Gli europei che per primi hanno aderito alla Coalizione al vertice Nato di Newport si stanno tutti sfilando. Persino la Gran Bretagna ha fatto sapere che non parteciperà ai bombardamenti mentre in Francia si levano voci molto critiche verso Washington e Berlino ha negato un suo ruolo nei raid aerei e l’Italia è pronta a offrire aerei cisterna e istruttori, ma solo “se ce lo chiederanno” ha detto il ministro della difesa, Roberta Pinotti. Anche un Paese chiave come la Turchia si è tirato indietro: non parteciperà alla guerra contro il Califfato e non consentirà agli USA di utilizzare la base aerea di Incirlick, obbligando il Pentagono a utilizzare per i raid l’aeroporto curdo di Erbil.

Kerry è volato ad Ankara per cercare di convincere il premier Recep Tayyip Erdogan a cambiare idea ma la posizione turca è comprensibile. Per anni le milizie jihadiste hanno avuto in territorio turco aiuti, armi, alloggi e persino ospedali per curare i loro feriti: se oggi Ankara aderisse alla coalizione contro di loro rischierebbe un’ondata di attentati e la decapitazione di 50 ostaggi turchi nelle mani del Califfato.

A mettere in imbarazzo la Turchia contribuiscono anche le rivelazioni dei combattenti stranieri dell’IS catturati che hanno ammesso di essere entrati in Siria attraversando senza difficoltà il confine turco.
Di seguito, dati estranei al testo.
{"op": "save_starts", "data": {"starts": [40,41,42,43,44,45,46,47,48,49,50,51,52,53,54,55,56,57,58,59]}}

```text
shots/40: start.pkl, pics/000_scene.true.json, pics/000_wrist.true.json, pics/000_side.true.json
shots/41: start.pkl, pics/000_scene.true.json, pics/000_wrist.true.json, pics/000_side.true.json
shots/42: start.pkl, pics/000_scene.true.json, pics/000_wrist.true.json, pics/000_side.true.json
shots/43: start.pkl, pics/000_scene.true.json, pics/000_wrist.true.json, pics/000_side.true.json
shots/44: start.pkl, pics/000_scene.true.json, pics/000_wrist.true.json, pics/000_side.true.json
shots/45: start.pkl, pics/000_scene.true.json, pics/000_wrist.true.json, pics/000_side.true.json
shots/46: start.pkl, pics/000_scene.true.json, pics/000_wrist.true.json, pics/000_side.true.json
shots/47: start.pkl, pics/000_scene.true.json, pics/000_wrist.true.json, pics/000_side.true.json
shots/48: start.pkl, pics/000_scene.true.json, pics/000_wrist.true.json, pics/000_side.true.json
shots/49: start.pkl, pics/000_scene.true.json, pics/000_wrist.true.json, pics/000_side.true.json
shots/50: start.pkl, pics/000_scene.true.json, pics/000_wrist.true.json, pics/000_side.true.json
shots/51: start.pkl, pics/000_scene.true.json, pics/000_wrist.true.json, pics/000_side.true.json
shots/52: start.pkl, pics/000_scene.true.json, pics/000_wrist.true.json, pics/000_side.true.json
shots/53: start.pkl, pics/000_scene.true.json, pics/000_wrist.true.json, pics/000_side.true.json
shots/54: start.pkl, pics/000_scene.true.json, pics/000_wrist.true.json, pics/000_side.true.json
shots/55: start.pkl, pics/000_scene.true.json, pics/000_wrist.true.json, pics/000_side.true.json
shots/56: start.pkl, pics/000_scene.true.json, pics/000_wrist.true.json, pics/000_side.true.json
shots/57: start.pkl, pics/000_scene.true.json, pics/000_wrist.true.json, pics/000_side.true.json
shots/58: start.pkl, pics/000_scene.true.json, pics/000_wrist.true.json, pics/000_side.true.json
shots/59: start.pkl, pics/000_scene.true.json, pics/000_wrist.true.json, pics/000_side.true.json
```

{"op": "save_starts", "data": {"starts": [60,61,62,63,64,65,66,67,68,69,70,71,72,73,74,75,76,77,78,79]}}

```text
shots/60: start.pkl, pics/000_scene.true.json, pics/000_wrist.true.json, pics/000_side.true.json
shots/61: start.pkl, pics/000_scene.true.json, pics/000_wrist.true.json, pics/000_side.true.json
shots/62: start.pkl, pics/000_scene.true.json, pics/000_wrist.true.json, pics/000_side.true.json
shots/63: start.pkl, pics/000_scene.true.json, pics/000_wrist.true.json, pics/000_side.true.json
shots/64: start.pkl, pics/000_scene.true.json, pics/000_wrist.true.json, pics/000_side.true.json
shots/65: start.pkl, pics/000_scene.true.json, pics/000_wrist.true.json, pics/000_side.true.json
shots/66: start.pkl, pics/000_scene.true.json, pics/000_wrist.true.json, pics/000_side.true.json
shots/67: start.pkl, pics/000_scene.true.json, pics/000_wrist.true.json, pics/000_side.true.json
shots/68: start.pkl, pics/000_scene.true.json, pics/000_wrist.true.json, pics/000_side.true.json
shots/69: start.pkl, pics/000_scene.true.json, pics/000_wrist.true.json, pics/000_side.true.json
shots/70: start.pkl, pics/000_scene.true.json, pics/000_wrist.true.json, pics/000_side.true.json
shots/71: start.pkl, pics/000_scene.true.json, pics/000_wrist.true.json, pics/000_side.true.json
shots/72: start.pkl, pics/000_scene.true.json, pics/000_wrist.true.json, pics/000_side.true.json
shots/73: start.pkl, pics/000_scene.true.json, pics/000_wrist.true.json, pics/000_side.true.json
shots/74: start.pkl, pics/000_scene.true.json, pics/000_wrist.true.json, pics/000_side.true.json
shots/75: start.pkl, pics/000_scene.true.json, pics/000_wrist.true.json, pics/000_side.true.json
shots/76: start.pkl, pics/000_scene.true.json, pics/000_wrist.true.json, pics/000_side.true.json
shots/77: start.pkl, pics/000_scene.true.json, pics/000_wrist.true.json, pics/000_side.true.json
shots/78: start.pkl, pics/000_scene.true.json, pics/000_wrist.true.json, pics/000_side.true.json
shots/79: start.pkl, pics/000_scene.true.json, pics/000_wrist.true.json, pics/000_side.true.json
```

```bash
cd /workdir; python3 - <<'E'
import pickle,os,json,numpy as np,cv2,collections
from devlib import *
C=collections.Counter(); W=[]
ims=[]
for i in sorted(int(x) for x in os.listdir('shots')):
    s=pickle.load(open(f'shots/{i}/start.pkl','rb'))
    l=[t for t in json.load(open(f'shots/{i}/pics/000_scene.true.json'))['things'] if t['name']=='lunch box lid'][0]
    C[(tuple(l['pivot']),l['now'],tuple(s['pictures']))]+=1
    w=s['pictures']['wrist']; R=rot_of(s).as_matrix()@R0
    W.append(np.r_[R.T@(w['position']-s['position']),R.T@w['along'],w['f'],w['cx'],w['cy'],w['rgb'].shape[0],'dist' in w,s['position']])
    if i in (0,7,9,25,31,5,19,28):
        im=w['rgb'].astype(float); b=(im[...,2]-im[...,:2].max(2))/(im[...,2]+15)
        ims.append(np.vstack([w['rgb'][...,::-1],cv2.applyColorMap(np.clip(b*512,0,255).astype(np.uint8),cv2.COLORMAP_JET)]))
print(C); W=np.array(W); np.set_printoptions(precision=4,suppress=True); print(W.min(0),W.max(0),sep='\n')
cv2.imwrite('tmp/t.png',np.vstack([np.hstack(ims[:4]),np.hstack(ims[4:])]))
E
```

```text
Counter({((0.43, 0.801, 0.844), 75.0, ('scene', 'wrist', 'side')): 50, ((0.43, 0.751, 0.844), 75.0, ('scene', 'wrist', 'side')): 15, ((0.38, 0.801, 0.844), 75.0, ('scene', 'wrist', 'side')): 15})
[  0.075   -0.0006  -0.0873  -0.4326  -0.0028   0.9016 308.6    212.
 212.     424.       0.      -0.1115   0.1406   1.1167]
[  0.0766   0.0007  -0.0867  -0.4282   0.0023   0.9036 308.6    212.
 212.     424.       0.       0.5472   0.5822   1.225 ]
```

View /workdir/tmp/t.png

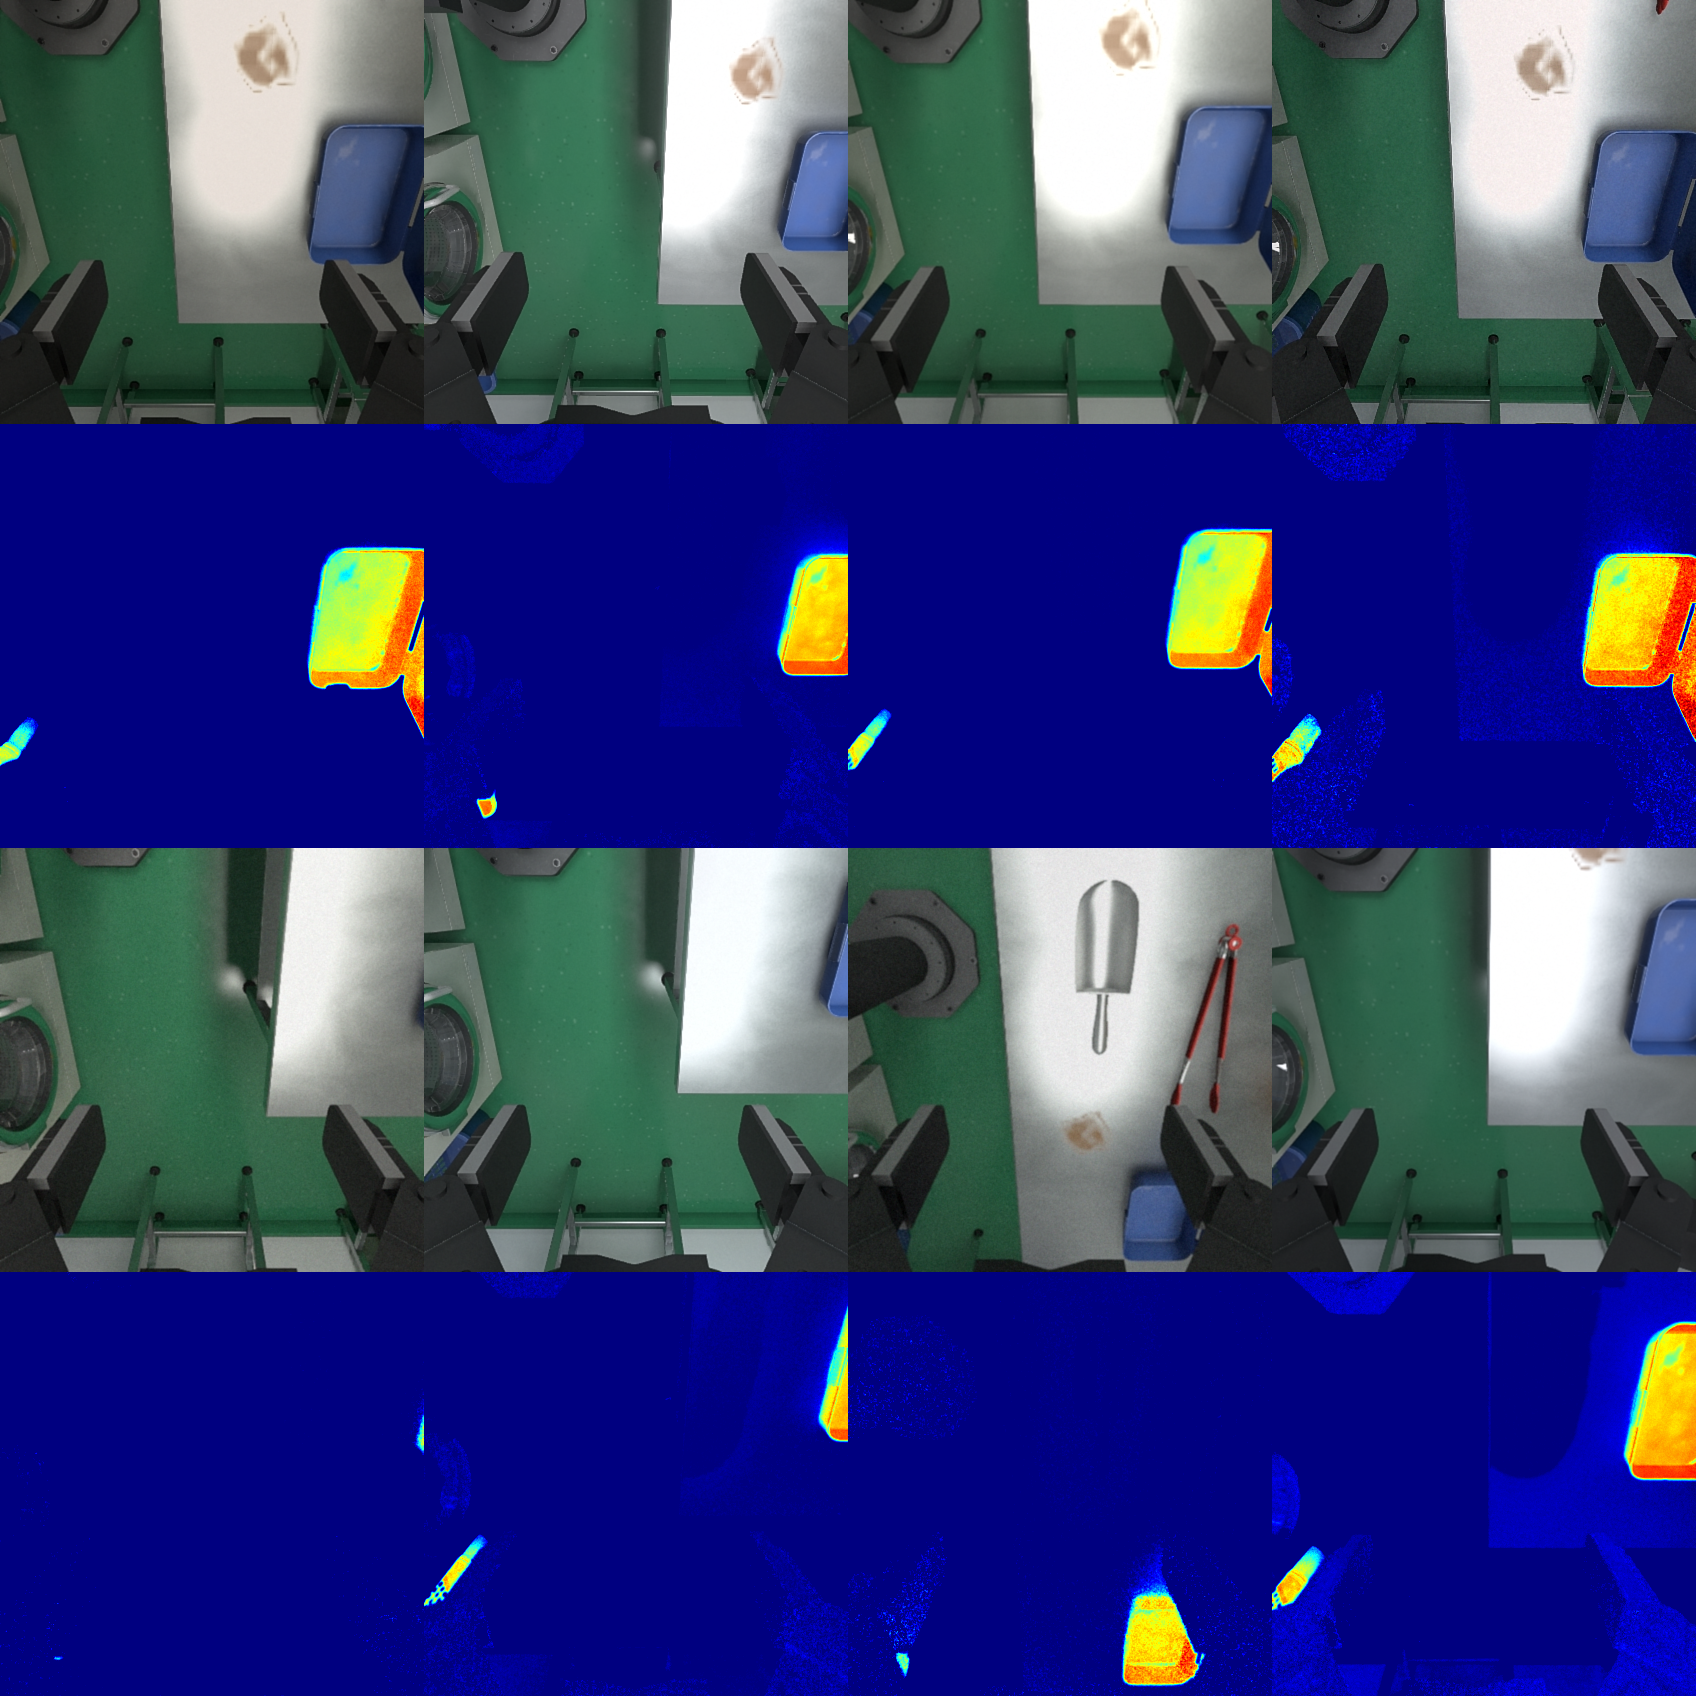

Pressata dai Paesi europei, Ankara ha fatto sapere di aver bloccato e rimpatriato circa 870 stranieri giunti nel sud del Pese per arruolarsi con l’IS. Sorprendente poi la rivelazione del quotidiano Taraf che cita esperti americani in Kurdistan che avrebbero catturato miliziani dell’IS equipaggiati con armi turche. Taraf aggiunge che la scoperta sarebbe stata motivo di "forte imbarazzo" per Ankara durante il vertice della Nato in Galles. Dopo aver appreso la notizia il presidente Usa, Barack Obama, avrebbe chiesto espressamente a Erdogan di "allineare la sua politica in Medio Oriente a quella della Nato e degli Stati Uniti".

Strana affermazione, considerato che i servizi segreti statunitensi e dei principali Paesi della Nato hanno cooperato per oltre due anni con turchi, sauditi e qatarini per armare e addestrare i miliziani confluiti nello Stato Islamico.